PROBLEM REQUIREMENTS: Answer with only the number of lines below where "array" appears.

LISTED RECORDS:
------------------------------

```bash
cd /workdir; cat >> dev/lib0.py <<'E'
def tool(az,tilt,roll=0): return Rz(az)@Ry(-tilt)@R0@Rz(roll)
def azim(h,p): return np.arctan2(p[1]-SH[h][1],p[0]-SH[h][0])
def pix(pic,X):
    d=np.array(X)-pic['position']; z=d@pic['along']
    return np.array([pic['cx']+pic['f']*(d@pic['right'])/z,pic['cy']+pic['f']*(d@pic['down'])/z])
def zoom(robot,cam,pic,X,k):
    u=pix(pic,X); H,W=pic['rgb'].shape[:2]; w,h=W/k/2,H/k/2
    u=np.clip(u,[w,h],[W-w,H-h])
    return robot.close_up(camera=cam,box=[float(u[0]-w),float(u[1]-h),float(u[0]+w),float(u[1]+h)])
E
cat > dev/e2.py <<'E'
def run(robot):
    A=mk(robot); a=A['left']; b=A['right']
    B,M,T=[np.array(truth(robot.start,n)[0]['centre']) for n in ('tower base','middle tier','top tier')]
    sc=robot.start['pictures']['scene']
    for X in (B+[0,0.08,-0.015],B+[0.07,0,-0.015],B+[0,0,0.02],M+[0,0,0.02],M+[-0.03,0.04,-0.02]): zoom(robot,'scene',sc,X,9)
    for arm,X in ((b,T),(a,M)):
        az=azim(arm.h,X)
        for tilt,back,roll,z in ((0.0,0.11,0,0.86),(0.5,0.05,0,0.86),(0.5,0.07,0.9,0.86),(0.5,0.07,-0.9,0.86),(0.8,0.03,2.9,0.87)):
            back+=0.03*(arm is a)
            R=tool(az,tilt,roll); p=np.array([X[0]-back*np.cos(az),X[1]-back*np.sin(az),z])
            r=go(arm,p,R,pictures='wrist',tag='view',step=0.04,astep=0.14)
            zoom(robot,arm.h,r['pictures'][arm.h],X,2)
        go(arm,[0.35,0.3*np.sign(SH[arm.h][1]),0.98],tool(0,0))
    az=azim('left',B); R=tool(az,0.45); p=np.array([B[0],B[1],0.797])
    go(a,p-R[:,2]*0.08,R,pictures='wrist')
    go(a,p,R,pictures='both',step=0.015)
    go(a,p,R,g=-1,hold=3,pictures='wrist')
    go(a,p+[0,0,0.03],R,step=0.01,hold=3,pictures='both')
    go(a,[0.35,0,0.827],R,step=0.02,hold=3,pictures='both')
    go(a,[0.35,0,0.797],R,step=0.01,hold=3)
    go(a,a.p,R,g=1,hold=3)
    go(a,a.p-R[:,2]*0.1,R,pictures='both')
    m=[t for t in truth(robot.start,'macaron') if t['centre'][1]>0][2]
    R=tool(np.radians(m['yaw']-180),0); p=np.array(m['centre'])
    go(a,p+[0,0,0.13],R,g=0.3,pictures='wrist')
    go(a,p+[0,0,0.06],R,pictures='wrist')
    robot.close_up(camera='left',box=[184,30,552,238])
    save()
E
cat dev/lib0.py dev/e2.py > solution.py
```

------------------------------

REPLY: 6